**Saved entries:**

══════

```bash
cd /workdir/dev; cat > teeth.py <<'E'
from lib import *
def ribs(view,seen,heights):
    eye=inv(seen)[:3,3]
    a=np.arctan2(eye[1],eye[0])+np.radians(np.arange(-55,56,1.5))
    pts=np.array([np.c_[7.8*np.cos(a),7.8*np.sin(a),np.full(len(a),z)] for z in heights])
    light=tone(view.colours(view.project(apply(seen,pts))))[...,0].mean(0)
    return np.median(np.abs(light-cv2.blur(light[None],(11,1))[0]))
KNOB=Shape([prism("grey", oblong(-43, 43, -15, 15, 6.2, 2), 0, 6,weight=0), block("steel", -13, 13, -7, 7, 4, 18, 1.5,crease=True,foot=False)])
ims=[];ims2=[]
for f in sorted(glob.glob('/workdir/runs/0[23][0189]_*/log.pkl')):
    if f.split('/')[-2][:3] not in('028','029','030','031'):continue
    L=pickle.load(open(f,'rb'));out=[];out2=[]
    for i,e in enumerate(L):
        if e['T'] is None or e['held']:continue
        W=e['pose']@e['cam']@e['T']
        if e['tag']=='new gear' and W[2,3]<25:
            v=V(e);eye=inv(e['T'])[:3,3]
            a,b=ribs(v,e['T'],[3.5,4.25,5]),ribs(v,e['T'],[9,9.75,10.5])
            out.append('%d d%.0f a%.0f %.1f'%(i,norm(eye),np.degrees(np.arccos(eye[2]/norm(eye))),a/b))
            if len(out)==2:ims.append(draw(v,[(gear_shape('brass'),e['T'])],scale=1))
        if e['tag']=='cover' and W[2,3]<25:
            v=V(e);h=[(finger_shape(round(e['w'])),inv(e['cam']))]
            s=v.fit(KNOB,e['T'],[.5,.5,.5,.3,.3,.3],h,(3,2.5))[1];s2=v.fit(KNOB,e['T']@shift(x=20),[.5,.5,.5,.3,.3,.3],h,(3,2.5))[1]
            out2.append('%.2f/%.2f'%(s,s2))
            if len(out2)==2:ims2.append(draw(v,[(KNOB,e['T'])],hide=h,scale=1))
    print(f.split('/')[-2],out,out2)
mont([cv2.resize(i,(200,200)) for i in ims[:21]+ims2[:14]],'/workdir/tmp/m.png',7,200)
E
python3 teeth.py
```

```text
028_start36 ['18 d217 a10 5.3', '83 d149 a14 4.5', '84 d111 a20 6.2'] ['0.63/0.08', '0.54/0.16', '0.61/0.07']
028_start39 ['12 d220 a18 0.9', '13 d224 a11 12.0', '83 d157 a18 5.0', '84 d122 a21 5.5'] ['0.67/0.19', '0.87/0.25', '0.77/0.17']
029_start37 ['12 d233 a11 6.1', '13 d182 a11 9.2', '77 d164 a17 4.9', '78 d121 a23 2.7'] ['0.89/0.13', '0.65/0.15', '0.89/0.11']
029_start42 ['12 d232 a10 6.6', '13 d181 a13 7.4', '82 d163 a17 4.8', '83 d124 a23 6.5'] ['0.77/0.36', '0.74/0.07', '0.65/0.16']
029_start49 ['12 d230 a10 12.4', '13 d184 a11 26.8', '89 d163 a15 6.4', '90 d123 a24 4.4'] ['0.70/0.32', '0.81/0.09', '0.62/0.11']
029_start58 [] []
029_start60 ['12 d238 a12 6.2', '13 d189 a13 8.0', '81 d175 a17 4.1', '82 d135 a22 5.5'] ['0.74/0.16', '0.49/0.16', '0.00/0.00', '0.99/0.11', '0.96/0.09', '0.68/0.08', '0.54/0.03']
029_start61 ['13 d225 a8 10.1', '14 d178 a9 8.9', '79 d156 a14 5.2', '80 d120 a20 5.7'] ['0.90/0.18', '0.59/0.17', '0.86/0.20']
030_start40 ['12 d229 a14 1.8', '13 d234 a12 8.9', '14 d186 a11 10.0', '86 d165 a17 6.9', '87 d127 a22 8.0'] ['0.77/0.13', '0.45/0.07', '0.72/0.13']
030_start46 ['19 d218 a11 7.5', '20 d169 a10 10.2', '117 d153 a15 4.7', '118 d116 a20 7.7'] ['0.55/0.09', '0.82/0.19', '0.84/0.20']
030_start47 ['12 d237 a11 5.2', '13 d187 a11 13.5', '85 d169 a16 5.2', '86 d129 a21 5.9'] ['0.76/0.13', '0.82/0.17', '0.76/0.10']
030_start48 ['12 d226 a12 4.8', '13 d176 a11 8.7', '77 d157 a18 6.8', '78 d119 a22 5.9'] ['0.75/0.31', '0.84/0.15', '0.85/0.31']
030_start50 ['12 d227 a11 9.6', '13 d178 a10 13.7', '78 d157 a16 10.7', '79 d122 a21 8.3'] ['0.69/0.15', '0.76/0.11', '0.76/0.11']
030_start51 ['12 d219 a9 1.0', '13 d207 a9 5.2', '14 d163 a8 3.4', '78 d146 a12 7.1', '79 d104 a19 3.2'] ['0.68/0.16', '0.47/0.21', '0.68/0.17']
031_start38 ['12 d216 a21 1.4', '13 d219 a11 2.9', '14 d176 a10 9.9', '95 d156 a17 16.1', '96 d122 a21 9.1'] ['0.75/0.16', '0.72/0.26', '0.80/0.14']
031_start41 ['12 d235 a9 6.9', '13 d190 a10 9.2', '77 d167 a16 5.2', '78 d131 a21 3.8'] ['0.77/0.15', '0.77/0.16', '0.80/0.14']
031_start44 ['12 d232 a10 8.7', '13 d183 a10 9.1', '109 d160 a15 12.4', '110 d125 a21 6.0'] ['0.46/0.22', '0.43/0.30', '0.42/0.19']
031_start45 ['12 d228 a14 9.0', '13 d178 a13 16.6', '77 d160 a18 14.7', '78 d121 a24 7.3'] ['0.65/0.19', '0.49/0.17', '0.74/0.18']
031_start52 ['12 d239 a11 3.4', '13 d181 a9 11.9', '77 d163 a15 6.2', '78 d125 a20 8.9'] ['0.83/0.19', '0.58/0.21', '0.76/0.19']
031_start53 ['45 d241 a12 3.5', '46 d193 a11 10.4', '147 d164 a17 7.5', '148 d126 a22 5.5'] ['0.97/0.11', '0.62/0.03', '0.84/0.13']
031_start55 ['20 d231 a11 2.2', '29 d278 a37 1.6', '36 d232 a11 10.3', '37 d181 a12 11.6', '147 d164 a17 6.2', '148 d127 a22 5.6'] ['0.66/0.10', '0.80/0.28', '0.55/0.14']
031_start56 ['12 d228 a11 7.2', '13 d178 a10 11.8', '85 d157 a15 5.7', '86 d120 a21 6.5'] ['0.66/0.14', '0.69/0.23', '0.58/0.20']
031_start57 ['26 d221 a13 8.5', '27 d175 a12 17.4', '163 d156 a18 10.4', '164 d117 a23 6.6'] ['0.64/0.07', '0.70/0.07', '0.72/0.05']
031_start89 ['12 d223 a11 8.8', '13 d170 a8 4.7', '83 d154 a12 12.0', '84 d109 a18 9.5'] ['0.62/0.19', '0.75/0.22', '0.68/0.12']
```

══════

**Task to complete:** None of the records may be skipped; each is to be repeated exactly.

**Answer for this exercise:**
```bash
cd /workdir/dev; cat > teeth.py <<'E'
from lib import *
def ribs(view,seen,heights):
    eye=inv(seen)[:3,3]
    a=np.arctan2(eye[1],eye[0])+np.radians(np.arange(-55,56,1.5))
    pts=np.array([np.c_[7.8*np.cos(a),7.8*np.sin(a),np.full(len(a),z)] for z in heights])
    light=tone(view.colours(view.project(apply(seen,pts))))[...,0].mean(0)
    return np.median(np.abs(light-cv2.blur(light[None],(11,1))[0]))
KNOB=Shape([prism("grey", oblong(-43, 43, -15, 15, 6.2, 2), 0, 6,weight=0), block("steel", -13, 13, -7, 7, 4, 18, 1.5,crease=True,foot=False)])
ims=[];ims2=[]
for f in sorted(glob.glob('/workdir/runs/0[23][0189]_*/log.pkl')):
    if f.split('/')[-2][:3] not in('028','029','030','031'):continue
    L=pickle.load(open(f,'rb'));out=[];out2=[]
    for i,e in enumerate(L):
        if e['T'] is None or e['held']:continue
        W=e['pose']@e['cam']@e['T']
        if e['tag']=='new gear' and W[2,3]<25:
            v=V(e);eye=inv(e['T'])[:3,3]
            a,b=ribs(v,e['T'],[3.5,4.25,5]),ribs(v,e['T'],[9,9.75,10.5])
            out.append('%d d%.0f a%.0f %.1f'%(i,norm(eye),np.degrees(np.arccos(eye[2]/norm(eye))),a/b))
            if len(out)==2:ims.append(draw(v,[(gear_shape('brass'),e['T'])],scale=1))
        if e['tag']=='cover' and W[2,3]<25:
            v=V(e);h=[(finger_shape(round(e['w'])),inv(e['cam']))]
            s=v.fit(KNOB,e['T'],[.5,.5,.5,.3,.3,.3],h,(3,2.5))[1];s2=v.fit(KNOB,e['T']@shift(x=20),[.5,.5,.5,.3,.3,.3],h,(3,2.5))[1]
            out2.append('%.2f/%.2f'%(s,s2))
            if len(out2)==2:ims2.append(draw(v,[(KNOB,e['T'])],hide=h,scale=1))
    print(f.split('/')[-2],out,out2)
mont([cv2.resize(i,(200,200)) for i in ims[:21]+ims2[:14]],'/workdir/tmp/m.png',7,200)
E
python3 teeth.py
```

```text
028_start36 ['18 d217 a10 5.3', '83 d149 a14 4.5', '84 d111 a20 6.2'] ['0.63/0.08', '0.54/0.16', '0.61/0.07']
028_start39 ['12 d220 a18 0.9', '13 d224 a11 12.0', '83 d157 a18 5.0', '84 d122 a21 5.5'] ['0.67/0.19', '0.87/0.25', '0.77/0.17']
029_start37 ['12 d233 a11 6.1', '13 d182 a11 9.2', '77 d164 a17 4.9', '78 d121 a23 2.7'] ['0.89/0.13', '0.65/0.15', '0.89/0.11']
029_start42 ['12 d232 a10 6.6', '13 d181 a13 7.4', '82 d163 a17 4.8', '83 d124 a23 6.5'] ['0.77/0.36', '0.74/0.07', '0.65/0.16']
029_start49 ['12 d230 a10 12.4', '13 d184 a11 26.8', '89 d163 a15 6.4', '90 d123 a24 4.4'] ['0.70/0.32', '0.81/0.09', '0.62/0.11']
029_start58 [] []
029_start60 ['12 d238 a12 6.2', '13 d189 a13 8.0', '81 d175 a17 4.1', '82 d135 a22 5.5'] ['0.74/0.16', '0.49/0.16', '0.00/0.00', '0.99/0.11', '0.96/0.09', '0.68/0.08', '0.54/0.03']
029_start61 ['13 d225 a8 10.1', '14 d178 a9 8.9', '79 d156 a14 5.2', '80 d120 a20 5.7'] ['0.90/0.18', '0.59/0.17', '0.86/0.20']
030_start40 ['12 d229 a14 1.8', '13 d234 a12 8.9', '14 d186 a11 10.0', '86 d165 a17 6.9', '87 d127 a22 8.0'] ['0.77/0.13', '0.45/0.07', '0.72/0.13']
030_start46 ['19 d218 a11 7.5', '20 d169 a10 10.2', '117 d153 a15 4.7', '118 d116 a20 7.7'] ['0.55/0.09', '0.82/0.19', '0.84/0.20']
030_start47 ['12 d237 a11 5.2', '13 d187 a11 13.5', '85 d169 a16 5.2', '86 d129 a21 5.9'] ['0.76/0.13', '0.82/0.17', '0.76/0.10']
030_start48 ['12 d226 a12 4.8', '13 d176 a11 8.7', '77 d157 a18 6.8', '78 d119 a22 5.9'] ['0.75/0.31', '0.84/0.15', '0.85/0.31']
030_start50 ['12 d227 a11 9.6', '13 d178 a10 13.7', '78 d157 a16 10.7', '79 d122 a21 8.3'] ['0.69/0.15', '0.76/0.11', '0.76/0.11']
030_start51 ['12 d219 a9 1.0', '13 d207 a9 5.2', '14 d163 a8 3.4', '78 d146 a12 7.1', '79 d104 a19 3.2'] ['0.68/0.16', '0.47/0.21', '0.68/0.17']
031_start38 ['12 d216 a21 1.4', '13 d219 a11 2.9', '14 d176 a10 9.9', '95 d156 a17 16.1', '96 d122 a21 9.1'] ['0.75/0.16', '0.72/0.26', '0.80/0.14']
031_start41 ['12 d235 a9 6.9', '13 d190 a10 9.2', '77 d167 a16 5.2', '78 d131 a21 3.8'] ['0.77/0.15', '0.77/0.16', '0.80/0.14']
031_start44 ['12 d232 a10 8.7', '13 d183 a10 9.1', '109 d160 a15 12.4', '110 d125 a21 6.0'] ['0.46/0.22', '0.43/0.30', '0.42/0.19']
031_start45 ['12 d228 a14 9.0', '13 d178 a13 16.6', '77 d160 a18 14.7', '78 d121 a24 7.3'] ['0.65/0.19', '0.49/0.17', '0.74/0.18']
031_start52 ['12 d239 a11 3.4', '13 d181 a9 11.9', '77 d163 a15 6.2', '78 d125 a20 8.9'] ['0.83/0.19', '0.58/0.21', '0.76/0.19']
031_start53 ['45 d241 a12 3.5', '46 d193 a11 10.4', '147 d164 a17 7.5', '148 d126 a22 5.5'] ['0.97/0.11', '0.62/0.03', '0.84/0.13']
031_start55 ['20 d231 a11 2.2', '29 d278 a37 1.6', '36 d232 a11 10.3', '37 d181 a12 11.6', '147 d164 a17 6.2', '148 d127 a22 5.6'] ['0.66/0.10', '0.80/0.28', '0.55/0.14']
031_start56 ['12 d228 a11 7.2', '13 d178 a10 11.8', '85 d157 a15 5.7', '86 d120 a21 6.5'] ['0.66/0.14', '0.69/0.23', '0.58/0.20']
031_start57 ['26 d221 a13 8.5', '27 d175 a12 17.4', '163 d156 a18 10.4', '164 d117 a23 6.6'] ['0.64/0.07', '0.70/0.07', '0.72/0.05']
031_start89 ['12 d223 a11 8.8', '13 d170 a8 4.7', '83 d154 a12 12.0', '84 d109 a18 9.5'] ['0.62/0.19', '0.75/0.22', '0.68/0.12']
```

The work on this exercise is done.